Nanotubi peptidici

I nanotubi peptidici o PNTs (in inglese peptide nanotubes) sono delle strutture auto-assemblate formate da peptidi capaci di essere funzionalizzate e con specifiche geometrie.[1]

La modifica superficiale rende versatili queste nano-strutture che trovano applicazione in campi come: biologia, chimica, ingegneria tissutale, scienza dei materiali e medicina.

Per quanto concerne l’ambito biologico i nanotubi peptidici si prestano principalmente nel campo del bio-rilevamento, nei processi di somministrazione di farmaci e nel riconoscimento molecolare grazie alle interazioni che si instaurano tra PNTs e biomolecole.[2][3]

La dimensione nanometrica di queste strutture permette di creare un legame tra tessuti naturali e tessuti artificiali. Infatti, le moderne nanotecnologie contribuiscono attivamente al processo di guarigione dei tessuti preservando la capacità di non sviluppare reazioni infiammatorie.

Sintesi dei nanotubi peptidici modifica

Alcune molecole biologiche quali proteine e peptidi subiscono dei processi di auto-assemblaggio formando diverse strutture dalla morfologia nanometrica a temperatura e pressione ambiente. I legami instauratisi durante i processi di auto-assemblaggio sono generalmente legami di tipo non covalente come: legami idrogeno, legami π-π, interazioni idrofobiche e forze di Van der Waals. Dopo il processo di auto-assemblaggio quello che si ottiene è una struttura cilindrica con una cavità centrale dal diametro compreso tra i 0,5 ed i 500 (nm) con un rapporto d’aspetto maggiore di cinque.[1][3][4]

I nanotubi peptidici vengono suddivisi in base ai processi di sintesi, infatti, possono derivare o da catene monomeriche peptidiche lineari oppure da catene monomeriche peptidiche non lineari.

Nanotubi peptidici derivanti da monomeri peptidici lineari modifica

Uno dei possibili metodi di sintesi viene chiamata “De Novo” e consiste nel combinare residui aminoacidici polari con residui non polari. I monomeri utilizzati contengono dei residui reattivi chiamati “sticky-end” i quali si legano selettivamente ai loro complementari. Così facendo la formazione del nanotubo può essere ingegnerizzata regolando la sequenza amminoacidica e le posizioni dei relativi gruppi reattivi. Pertanto, in base alla reazione tra gli sticky-end si potranno comporre nanotubi che sono lineari, segmentati oppure ramificati in funzione della pesantezza e rigidità dei monomeri.[4]
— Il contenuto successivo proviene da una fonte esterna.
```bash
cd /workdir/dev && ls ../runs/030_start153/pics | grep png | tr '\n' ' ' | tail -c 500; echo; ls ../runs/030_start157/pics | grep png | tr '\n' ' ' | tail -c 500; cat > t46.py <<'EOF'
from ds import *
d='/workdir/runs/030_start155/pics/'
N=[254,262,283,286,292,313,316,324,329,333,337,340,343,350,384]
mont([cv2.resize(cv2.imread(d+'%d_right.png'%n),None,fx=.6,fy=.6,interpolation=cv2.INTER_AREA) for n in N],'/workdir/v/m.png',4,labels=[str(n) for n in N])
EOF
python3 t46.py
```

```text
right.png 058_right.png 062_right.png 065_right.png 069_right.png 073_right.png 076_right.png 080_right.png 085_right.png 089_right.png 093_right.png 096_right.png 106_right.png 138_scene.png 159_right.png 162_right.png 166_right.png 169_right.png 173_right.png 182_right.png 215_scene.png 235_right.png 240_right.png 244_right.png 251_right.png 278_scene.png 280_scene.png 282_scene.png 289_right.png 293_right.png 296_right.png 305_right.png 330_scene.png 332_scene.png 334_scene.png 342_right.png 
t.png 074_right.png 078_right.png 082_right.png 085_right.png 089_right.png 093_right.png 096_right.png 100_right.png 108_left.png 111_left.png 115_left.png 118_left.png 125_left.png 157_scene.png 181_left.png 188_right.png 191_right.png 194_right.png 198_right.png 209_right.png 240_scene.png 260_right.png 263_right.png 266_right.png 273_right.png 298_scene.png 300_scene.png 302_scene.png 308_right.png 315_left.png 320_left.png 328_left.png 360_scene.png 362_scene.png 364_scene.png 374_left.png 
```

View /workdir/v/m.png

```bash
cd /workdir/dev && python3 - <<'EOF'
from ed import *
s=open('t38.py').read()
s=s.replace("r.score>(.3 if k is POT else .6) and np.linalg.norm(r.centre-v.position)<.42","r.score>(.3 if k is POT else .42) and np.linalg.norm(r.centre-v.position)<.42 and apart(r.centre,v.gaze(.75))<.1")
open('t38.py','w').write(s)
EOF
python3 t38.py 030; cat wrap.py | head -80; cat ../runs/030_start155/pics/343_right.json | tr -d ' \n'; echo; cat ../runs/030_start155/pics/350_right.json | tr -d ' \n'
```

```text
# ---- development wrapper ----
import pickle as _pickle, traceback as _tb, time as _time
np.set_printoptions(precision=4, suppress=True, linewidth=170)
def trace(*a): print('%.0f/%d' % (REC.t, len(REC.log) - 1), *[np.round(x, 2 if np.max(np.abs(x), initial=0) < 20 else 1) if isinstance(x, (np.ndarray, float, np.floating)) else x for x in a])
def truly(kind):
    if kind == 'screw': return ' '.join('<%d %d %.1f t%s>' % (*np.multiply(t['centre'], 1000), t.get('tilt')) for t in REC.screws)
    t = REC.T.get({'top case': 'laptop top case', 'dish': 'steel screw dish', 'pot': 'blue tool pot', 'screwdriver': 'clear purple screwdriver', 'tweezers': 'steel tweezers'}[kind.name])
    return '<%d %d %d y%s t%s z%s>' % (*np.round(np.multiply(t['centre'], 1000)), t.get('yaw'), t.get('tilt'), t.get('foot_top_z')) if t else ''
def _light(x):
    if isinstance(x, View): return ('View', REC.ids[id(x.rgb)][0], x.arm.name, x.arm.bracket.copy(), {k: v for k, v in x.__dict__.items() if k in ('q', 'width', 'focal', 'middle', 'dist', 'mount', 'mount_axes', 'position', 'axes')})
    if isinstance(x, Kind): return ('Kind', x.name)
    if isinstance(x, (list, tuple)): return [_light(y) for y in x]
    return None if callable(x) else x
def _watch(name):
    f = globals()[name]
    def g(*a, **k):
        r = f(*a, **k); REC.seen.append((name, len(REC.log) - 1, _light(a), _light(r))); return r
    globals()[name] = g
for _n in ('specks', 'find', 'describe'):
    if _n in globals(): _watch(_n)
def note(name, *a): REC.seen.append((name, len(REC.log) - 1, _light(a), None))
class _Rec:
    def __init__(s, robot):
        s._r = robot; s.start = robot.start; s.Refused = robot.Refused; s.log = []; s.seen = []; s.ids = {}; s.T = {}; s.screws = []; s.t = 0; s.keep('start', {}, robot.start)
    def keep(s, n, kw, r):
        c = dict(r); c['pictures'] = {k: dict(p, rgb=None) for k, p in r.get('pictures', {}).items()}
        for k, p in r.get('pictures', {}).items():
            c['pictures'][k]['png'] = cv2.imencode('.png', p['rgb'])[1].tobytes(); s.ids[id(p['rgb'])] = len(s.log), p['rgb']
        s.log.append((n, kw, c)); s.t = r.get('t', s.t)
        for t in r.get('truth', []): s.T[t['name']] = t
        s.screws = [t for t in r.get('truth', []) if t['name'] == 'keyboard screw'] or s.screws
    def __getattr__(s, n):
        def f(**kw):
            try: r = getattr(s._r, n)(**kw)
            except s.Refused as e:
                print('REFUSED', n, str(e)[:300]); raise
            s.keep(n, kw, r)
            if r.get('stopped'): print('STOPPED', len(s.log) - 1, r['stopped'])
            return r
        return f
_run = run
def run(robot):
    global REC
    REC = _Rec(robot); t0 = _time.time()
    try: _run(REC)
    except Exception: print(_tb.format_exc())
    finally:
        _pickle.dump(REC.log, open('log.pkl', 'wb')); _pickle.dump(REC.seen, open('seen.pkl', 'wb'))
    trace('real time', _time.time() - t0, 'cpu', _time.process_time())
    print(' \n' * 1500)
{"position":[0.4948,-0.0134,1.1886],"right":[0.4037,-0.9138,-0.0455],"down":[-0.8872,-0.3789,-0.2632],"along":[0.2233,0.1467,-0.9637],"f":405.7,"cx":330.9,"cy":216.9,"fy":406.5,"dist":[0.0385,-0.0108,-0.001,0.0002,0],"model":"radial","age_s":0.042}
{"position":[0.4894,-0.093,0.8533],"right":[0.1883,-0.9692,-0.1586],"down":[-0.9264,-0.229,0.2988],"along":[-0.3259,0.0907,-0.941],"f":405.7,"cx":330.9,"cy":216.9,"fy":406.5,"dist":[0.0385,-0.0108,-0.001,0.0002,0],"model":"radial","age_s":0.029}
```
Una tecnica diversa per la formazione di nanotubi da catene lineari è quello di legare i monomeri a molecole organiche anfifiliche, queste a causa delle interazioni idrofobiche con il solvente si aggregano per formare nanotubi ove la catena alchilica è rivolta verso il centro mentre i residui amminoacidici si dispongono sulla superficie esterna. I parametri più importanti che governano questi fenomeni sono il pH della soluzione ed il carattere idrofobico dei monomeri utilizzati in quanto la resistenza dei legami idrogeno sono influenzati maggiormente da questi ultimi. Grazie all’introduzione di gruppi funzionali c’è la possibilità di funzionalizzare la superficie esterna dei nanotubi conferendo loro particolari proprietà in base all’utilizzo finale alla quale sono destinati.[4]

Nanotubi peptidici derivanti da monomeri peptidici non lineari modifica

I nanotubi peptidici posso formarsi anche grazie alla presenza di legami idrogeno tra molecole cicliche adiacenti formando la struttura tubolare. Con questa tecnica si controlla in modo eccezionale il diametro del nanotubo che può essere modulato da 1 a 24 [Å] in funzione di composizione, angoli di legame e stereochimica. Anche in questo caso il pH gioca un ruolo fondamentale sulla stabilità dei nanotubi in quanto lo stato di protonazione influenza la stabilità dei legami idrogeno.[4]

Attività antimicrobica modifica

L'uso inappropriato e abuso di antibiotici oggigiorno ha portato ad una crisi di resistenza antimicrobica, uccidendo almeno 1,27 milioni di persone in tutto il mondo.[5] I peptidi antimicrobici sono presenti in gran parte degli organismi viventi e fanno parte della prima linea di difesa. Sono stati considerati una scelta alternativa agli antibiotici tradizionali dovuti alla loro azione antimicrobica, antivirale, bassi residui antibiotici e facilità di modificare la loro struttura.[6]

I peptidi che esibiscono delle proprietà antimicrobiche (peptidi antimicrobici, AMPs nella forma inglese) hanno dei residui aminoacidi tra 2 e 100 e, in generale, sono cationici.[6] Gli AMPs si possono classificare a seconda della loro struttura secondaria: α-elica, β-foglietti, estensione lineare o una combinazione di α-elica e β-foglietti.[7]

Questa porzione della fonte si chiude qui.